Отвечала она как-то бессистемно; слова, из которых лепились случайные фразы, были похожи на мелкую угольную крошку, которая остаётся на дне угольного ящика, после того, как весь уголь сжигают: работа, лагерь, черви, смертельный, Марголис (3) , возрождение, спазм…

  Он жутко её бесил. Она бы с удовольствием послала его ко всем чертям, но ей нужна от него одна маленькая услуга. Вот чему он так сейчас ухмыляется? Она ведь не сказала ничего остроумного. Всё потому, что он молод и глуп.
– А вы знали, что Рудольф Сланский (4) в тюрьме пытался покончить с собой, разбив голову о батарею центрального отопления? – роняет она как бы, между прочим. Она ещё пытается направить этого балбеса в нужное русло. Но всё бесполезно. С таким же успехом она могла бы говорить с ним на старославянском.

  В столовую вкатили позвякивающую тележку с полдником. Все присутствующие замерли, как стая волков, почуявших добычу.
– Вы думаете, что я тщеславна, – решительно говорит она и, перегнувшись через тарелку с ломтиком хлеба и кучкой розовой субстанции, она что-то шепчет ему прямо в лицо. И этот болван наконец-таки понимает, или догадывается, что от него хотят. При расставании он наклоняется и целует её ревматическую руку. А она великодушно кивает ему и в нависшей гробовой тишине произносит:
– Пришлите мне материал на вычитку, голубчик.

  (1) Молодёжное славянское физкультурное движение, основанное в Праге в 1862 году М. Тыршем. (прим. пер.)
(2) На Бартоломейской улице в Праге находилось Главное управление Государственной Безопасности ЧССР. (прим. пер.)
(3) Имеется в виду Рудольф Марголис (1913 - 1952) – доктор права, юрист и экономист. В 1949 – 1952 гг. был заместителем министра внешней торговли Чехословакии. Член Коммунистической партии Чехословакии с 1945 года. Стал жертвой политических репрессий, проводимых коммунистическим режимом. Расстрелян 3 декабря 1952 года. (прим. пер.)
(4) Рудольф Сланский (1901 – 1952) – видный государственный и партийный деятель Чехословакии. Член Коммунистической партии Чехословакии с 1921 г. Генеральный секретарь ЦК КПЧ. Одни из организаторов политического террора в конце 40-х – начале 50-х гг. Арестован по обвинению в антиправительственном заговоре. Расстрелян 3 декабря 1952 года. (прим. пер.)

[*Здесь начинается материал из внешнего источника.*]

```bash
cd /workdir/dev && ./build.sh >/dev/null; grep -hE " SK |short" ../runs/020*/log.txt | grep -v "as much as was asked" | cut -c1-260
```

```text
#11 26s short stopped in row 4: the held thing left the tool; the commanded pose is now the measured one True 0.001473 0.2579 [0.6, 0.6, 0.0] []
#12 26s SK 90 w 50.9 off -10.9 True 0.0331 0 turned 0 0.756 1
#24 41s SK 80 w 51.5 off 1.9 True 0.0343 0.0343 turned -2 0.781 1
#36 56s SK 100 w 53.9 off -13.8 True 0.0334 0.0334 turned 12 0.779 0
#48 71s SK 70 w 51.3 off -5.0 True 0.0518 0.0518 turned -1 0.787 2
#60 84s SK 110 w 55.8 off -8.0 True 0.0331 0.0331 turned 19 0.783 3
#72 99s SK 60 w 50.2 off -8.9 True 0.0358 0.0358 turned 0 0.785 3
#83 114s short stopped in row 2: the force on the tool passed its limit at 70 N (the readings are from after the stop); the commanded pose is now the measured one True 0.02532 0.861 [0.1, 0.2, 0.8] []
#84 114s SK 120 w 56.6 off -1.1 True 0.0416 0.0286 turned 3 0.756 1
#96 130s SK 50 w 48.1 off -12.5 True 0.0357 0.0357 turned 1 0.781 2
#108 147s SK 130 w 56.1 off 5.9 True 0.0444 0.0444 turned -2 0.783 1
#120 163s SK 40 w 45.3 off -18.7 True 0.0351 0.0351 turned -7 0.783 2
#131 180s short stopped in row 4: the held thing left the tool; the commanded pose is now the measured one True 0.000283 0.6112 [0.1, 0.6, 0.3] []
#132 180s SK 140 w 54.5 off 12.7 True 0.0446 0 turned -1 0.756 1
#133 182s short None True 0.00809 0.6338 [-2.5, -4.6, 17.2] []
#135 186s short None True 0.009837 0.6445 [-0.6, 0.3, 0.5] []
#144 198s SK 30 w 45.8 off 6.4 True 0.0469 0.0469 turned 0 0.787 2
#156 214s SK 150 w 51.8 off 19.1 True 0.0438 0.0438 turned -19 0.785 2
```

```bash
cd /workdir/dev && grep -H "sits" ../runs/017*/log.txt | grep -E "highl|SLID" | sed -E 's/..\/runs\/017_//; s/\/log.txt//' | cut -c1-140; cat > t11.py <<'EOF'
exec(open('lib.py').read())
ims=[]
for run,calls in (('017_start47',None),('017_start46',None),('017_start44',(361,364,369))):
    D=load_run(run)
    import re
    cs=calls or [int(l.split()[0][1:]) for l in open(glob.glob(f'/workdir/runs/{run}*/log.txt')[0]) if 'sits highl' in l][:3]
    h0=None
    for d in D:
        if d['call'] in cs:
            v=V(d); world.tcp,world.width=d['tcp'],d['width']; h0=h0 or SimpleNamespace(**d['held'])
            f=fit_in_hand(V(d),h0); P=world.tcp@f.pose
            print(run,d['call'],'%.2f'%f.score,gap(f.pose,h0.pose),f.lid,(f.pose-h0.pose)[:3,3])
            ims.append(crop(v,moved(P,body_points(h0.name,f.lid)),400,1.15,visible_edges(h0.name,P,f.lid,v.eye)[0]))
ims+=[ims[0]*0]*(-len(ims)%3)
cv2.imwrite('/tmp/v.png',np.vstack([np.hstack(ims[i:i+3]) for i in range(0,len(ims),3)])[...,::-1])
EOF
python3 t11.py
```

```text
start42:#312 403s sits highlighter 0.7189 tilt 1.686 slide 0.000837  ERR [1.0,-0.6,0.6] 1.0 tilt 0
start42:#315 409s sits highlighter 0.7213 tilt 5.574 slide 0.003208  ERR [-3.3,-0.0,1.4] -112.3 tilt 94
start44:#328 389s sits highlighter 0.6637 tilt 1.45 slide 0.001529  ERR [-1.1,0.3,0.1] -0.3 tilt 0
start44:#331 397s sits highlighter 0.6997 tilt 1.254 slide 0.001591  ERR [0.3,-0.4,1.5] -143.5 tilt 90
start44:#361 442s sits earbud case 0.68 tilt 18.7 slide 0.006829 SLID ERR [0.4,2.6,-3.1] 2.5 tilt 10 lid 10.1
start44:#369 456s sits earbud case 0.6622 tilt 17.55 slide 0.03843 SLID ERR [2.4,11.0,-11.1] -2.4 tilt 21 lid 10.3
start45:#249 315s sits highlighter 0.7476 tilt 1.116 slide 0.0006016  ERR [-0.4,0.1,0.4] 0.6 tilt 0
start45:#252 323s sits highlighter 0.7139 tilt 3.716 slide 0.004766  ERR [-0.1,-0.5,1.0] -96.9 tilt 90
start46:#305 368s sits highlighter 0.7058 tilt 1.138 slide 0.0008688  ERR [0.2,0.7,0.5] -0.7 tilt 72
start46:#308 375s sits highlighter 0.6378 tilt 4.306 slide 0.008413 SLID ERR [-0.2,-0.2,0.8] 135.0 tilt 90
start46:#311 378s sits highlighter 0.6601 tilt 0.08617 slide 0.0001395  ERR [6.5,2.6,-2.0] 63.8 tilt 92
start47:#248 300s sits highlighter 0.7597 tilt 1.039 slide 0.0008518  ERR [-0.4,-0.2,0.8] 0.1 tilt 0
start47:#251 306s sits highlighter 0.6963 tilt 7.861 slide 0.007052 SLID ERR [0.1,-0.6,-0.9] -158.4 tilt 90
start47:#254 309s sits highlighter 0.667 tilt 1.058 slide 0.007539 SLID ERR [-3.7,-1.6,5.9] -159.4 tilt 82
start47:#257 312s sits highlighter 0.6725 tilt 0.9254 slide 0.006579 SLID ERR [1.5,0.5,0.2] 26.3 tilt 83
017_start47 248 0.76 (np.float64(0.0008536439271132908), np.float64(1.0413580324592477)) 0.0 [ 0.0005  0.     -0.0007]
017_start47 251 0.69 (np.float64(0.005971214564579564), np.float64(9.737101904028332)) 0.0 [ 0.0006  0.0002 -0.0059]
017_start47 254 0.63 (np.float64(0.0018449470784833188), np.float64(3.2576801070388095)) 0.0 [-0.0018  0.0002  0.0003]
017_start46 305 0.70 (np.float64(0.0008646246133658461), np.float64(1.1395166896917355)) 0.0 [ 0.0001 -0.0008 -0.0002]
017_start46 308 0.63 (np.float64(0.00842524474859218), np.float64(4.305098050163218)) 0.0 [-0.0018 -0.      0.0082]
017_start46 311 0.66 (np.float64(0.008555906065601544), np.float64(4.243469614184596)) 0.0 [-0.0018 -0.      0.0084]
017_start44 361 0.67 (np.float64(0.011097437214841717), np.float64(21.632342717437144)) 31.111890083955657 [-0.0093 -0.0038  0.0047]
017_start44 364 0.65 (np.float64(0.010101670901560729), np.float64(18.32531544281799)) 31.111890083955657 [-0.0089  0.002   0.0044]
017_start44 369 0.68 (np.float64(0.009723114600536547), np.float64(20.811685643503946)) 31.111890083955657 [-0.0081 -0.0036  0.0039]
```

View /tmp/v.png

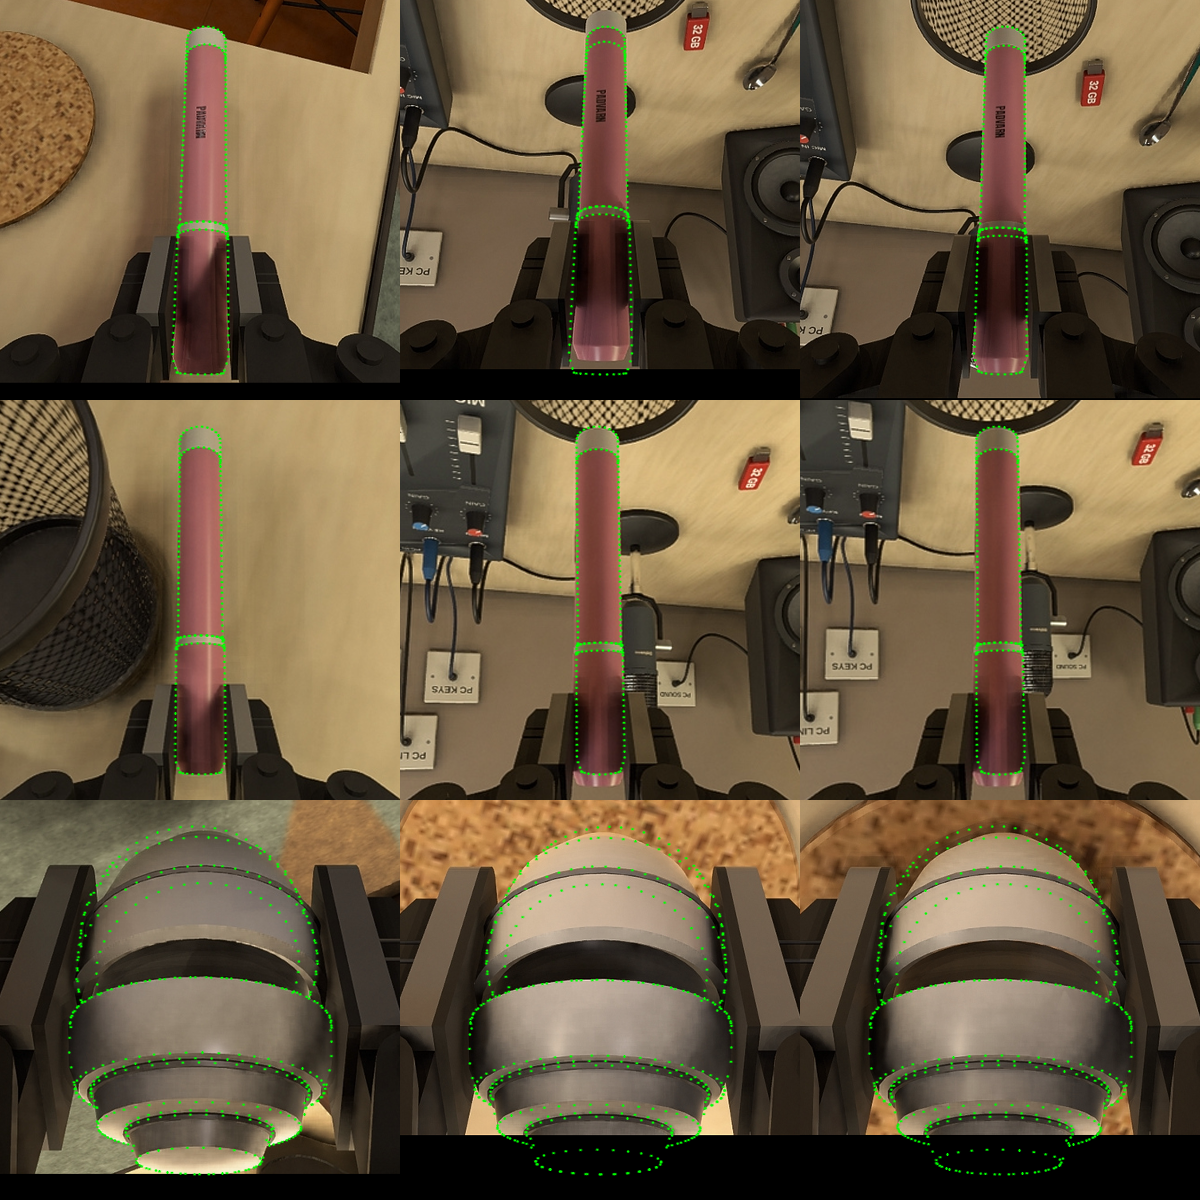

  Об авторе: Бьянка Беллова родилась в 1970 году в Праге. Окончила Высшую школу экономики. Занимается литературным творчеством и переводами с английского языка. В 2009 году издала свою первую книгу «Сентиментальный роман», через два года – новеллу «Мёртвый мужчина». Её тексты изобилуют парадоксами, смешением серьёзных проблем и банальностей, будоражат своей неоднозначностью и откровенно провоцирующей сексуальностью.